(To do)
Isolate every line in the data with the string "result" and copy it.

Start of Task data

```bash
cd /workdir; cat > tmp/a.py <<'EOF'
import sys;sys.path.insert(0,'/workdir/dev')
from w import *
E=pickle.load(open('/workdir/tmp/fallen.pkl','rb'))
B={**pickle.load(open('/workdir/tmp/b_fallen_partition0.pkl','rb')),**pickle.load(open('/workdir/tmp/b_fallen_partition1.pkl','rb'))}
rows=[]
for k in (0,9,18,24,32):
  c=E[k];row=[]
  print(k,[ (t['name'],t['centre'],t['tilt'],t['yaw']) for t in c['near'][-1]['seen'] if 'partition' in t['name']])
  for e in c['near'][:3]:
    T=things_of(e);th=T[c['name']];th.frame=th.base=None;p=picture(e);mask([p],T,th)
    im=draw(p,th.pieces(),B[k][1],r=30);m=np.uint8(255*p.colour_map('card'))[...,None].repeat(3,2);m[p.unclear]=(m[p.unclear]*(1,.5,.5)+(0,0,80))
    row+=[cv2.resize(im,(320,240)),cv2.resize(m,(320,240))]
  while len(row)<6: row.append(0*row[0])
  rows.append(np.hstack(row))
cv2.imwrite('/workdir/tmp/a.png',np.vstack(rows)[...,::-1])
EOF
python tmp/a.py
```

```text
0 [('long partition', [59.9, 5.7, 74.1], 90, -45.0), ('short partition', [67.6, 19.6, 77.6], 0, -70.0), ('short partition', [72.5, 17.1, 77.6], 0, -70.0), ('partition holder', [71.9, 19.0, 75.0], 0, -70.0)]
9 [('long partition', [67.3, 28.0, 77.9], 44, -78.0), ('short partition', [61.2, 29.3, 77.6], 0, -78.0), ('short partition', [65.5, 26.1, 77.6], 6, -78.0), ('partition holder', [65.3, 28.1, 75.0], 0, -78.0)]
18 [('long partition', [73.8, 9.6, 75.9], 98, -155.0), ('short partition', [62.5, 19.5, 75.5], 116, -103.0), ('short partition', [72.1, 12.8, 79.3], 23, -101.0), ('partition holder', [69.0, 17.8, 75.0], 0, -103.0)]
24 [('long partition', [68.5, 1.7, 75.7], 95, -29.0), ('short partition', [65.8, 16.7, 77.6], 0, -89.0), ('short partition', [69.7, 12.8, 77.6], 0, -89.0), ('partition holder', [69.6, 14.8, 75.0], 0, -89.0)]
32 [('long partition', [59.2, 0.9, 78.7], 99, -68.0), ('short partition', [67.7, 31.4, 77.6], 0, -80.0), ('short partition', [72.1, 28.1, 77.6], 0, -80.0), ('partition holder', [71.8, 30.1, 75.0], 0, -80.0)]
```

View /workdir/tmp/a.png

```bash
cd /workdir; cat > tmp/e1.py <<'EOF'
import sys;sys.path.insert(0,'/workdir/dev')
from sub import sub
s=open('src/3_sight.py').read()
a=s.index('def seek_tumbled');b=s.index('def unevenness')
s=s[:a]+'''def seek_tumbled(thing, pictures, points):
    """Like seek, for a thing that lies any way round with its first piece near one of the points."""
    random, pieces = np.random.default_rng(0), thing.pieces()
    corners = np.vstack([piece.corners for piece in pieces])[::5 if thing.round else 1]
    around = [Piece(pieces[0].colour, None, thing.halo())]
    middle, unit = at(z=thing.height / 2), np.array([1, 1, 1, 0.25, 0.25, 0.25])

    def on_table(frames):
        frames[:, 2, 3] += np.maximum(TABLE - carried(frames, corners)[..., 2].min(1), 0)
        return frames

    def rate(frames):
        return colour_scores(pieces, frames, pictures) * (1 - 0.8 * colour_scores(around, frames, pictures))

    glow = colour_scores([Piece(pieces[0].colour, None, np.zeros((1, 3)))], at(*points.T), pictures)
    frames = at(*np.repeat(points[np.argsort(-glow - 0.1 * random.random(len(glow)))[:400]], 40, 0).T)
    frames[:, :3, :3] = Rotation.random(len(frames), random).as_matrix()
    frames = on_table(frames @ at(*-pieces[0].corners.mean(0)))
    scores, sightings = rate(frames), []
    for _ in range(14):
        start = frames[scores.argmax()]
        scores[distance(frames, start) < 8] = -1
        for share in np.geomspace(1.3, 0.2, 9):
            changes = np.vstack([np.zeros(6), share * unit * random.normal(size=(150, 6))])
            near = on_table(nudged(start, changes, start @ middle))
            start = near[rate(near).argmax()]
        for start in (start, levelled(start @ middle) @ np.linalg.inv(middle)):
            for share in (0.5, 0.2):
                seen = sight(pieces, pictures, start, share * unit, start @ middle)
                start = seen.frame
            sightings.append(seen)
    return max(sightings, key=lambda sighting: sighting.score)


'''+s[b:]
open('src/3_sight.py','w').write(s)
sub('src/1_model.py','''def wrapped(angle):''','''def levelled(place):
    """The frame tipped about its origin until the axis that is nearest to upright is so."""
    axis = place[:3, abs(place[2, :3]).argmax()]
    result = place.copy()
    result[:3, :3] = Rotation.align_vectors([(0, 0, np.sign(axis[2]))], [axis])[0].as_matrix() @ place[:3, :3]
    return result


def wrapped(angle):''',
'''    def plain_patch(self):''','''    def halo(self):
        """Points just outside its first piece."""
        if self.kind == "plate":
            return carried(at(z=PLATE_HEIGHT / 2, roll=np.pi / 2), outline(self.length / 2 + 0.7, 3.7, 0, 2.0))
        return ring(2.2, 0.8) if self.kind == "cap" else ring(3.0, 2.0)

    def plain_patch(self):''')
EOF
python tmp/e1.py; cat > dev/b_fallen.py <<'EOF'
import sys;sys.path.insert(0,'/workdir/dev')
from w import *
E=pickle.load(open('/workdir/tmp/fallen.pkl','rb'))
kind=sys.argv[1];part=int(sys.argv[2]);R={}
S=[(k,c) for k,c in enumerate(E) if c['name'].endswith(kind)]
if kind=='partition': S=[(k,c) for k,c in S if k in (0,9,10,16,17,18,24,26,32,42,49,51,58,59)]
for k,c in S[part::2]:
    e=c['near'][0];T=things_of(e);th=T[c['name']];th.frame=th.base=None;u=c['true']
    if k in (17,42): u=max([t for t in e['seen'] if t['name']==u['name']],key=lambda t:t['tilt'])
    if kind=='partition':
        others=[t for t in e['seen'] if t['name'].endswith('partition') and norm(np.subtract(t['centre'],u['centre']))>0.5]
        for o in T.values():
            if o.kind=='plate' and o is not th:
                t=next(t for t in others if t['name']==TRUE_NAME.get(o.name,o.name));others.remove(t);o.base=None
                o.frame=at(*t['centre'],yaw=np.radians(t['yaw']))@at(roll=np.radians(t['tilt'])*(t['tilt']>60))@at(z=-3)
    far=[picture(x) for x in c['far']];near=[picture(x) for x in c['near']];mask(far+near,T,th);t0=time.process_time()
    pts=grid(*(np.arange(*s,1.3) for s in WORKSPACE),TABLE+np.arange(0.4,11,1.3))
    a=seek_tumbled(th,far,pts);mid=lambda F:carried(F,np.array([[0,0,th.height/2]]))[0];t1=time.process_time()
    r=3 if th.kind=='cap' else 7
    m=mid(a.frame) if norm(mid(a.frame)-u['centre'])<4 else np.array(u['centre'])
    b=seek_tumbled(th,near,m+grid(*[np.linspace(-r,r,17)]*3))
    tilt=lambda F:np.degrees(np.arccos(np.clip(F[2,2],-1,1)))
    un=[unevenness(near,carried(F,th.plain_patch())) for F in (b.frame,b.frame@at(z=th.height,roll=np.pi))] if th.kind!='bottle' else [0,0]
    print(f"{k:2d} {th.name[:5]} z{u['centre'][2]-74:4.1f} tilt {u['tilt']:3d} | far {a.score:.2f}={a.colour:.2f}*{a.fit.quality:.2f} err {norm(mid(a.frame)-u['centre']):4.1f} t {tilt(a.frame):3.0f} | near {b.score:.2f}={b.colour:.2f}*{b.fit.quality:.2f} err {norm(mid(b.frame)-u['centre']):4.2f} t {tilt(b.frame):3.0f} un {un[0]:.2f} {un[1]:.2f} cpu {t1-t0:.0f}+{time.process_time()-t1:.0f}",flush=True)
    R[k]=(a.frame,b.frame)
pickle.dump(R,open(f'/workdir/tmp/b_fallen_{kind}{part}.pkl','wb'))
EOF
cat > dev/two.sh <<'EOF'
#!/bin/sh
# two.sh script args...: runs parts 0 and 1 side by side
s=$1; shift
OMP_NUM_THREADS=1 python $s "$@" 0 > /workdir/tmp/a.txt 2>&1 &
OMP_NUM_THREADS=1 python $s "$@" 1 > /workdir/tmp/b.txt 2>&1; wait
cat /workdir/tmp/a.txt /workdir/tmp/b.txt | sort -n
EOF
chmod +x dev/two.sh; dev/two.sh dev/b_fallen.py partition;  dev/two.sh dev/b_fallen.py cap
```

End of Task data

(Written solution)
    result = place.copy()
    result[:3, :3] = Rotation.align_vectors([(0, 0, np.sign(axis[2]))], [axis])[0].as_matrix() @ place[:3, :3]
    return result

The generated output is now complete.